Secondly, because of the 2012 work we have managed to build up substantial skills and capabilities in other areas. If I take just one, the commercial area: it was a goal of the reform programme back in 2012 to improve the quality of commercial competence within the civil service. We have just, on 1 February, moved the 13 most senior people from my Department into the new Government Commercial Organisation. In doing that we have put every single one of them through a capability assessment and I now have people working for me who are extremely good at what they do commercially. We have gone out and brought in people with particularly good track records. I mentioned earlier the estates programme that we have run. I have brought in the woman who used to run it for Shell and she has been the critical negotiator in all of that. Relative to 2012, all of that is a strong improvement.
Q294 John Stevenson: You think there are improvements going on?
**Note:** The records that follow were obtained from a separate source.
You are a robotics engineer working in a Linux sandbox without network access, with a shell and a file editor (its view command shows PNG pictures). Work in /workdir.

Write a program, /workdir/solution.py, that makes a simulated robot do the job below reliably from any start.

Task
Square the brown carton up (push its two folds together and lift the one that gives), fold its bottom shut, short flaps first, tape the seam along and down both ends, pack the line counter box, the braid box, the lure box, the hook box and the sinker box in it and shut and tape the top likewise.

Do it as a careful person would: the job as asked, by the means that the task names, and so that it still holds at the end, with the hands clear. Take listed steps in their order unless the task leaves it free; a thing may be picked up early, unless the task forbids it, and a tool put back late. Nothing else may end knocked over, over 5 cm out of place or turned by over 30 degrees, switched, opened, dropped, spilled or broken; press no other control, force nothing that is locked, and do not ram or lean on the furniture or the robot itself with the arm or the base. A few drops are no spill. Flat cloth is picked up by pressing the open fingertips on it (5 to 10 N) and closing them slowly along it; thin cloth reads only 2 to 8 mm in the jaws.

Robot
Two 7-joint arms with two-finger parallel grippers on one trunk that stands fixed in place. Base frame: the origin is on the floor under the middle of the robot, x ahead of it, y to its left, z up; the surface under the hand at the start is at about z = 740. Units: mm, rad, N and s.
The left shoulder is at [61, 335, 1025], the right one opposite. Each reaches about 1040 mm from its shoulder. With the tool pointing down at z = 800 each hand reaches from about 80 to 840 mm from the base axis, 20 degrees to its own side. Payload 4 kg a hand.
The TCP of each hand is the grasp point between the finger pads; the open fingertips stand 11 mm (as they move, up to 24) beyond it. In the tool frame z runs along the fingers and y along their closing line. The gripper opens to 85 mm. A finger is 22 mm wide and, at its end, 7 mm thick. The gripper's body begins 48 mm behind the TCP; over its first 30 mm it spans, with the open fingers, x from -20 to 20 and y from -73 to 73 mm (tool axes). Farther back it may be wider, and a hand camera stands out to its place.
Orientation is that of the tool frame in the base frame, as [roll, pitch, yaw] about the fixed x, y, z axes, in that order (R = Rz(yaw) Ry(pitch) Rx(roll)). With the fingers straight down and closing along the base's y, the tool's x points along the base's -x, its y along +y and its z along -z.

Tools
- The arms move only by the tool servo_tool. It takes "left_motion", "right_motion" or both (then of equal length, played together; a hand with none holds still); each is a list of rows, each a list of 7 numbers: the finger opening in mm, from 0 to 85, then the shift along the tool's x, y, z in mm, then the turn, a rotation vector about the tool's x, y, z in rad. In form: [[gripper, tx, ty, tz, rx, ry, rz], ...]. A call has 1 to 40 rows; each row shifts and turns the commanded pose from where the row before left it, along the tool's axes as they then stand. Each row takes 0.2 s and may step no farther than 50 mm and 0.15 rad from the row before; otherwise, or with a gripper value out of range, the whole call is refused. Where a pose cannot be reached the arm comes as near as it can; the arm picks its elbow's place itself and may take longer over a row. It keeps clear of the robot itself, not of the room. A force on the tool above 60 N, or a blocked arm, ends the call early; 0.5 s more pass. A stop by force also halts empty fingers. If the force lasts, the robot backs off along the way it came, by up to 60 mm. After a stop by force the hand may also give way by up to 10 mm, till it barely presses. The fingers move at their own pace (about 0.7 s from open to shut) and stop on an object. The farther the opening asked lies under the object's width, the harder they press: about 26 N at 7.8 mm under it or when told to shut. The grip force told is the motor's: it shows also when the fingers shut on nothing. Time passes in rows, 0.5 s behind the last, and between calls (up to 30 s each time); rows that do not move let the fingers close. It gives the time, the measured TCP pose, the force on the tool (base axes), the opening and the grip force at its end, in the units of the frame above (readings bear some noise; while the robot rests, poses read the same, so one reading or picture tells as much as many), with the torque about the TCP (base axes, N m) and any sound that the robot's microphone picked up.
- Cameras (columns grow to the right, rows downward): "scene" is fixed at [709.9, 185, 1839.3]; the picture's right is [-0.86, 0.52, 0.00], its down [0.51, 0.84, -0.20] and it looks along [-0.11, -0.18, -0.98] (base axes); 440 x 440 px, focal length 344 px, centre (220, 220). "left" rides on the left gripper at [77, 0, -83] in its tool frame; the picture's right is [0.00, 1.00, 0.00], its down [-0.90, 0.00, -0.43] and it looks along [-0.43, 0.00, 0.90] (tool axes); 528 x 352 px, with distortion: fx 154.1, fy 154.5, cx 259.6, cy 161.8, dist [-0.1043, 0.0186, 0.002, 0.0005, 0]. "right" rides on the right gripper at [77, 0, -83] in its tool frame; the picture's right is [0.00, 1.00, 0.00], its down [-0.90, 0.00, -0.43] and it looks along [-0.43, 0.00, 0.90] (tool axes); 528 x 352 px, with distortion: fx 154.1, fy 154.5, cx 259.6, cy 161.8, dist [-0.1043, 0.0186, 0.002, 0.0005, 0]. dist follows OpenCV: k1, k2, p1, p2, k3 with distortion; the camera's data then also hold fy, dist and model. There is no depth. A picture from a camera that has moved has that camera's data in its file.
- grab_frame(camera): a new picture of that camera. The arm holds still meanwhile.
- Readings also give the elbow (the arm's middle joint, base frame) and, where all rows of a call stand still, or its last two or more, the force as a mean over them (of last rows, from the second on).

Sir Robert Devereux: I do, yes.
Q295 John Stevenson: Mr Lovegrove, what do you think are the strengths of the civil service?
Stephen Lovegrove: I certainly agree with Sir Robert. Having spent just about most of my career in the City, I would have identified something slightly different, which is that the dedication to public service and the commitment of the people in the civil service is a very rare and precious commodity. There are many people working in the civil service who are real exemplars of that dedication. That is something that we want to protect and nurture.
Q296 John Stevenson: Public service is all very well because you can say lots of people do give a lot to public service.
Stephen Lovegrove: I agree.
John Stevenson: But what are the strengths, what are the benefits to the wider public?
Stephen Lovegrove: People turning up to work wanting to make the country better. That is genuinely why they are turning up to work. They are not turning up to work in order to punch their ticket and collect the cheque.
Q297 John Stevenson: Mr Wormald, you mentioned the New Zealand civil service. If you had a colleague from the New Zealand civil service sitting here beside you what would they say are the weaknesses of our civil service?
Chris Wormald: We discuss this quite a lot. The Chair mentioned I was head of the policy profession and we talk across all the Westminster democracies along these questions. We would see some quite similar things. What people come to the UK and ask about and are interested in is very frequently the models of policymaking, uses of behaviour, insight, a lot of the innovations in policymaking. They are interested in what we had done in digital and around transparency, although in the case of New Zealand they have done a considerable amount more.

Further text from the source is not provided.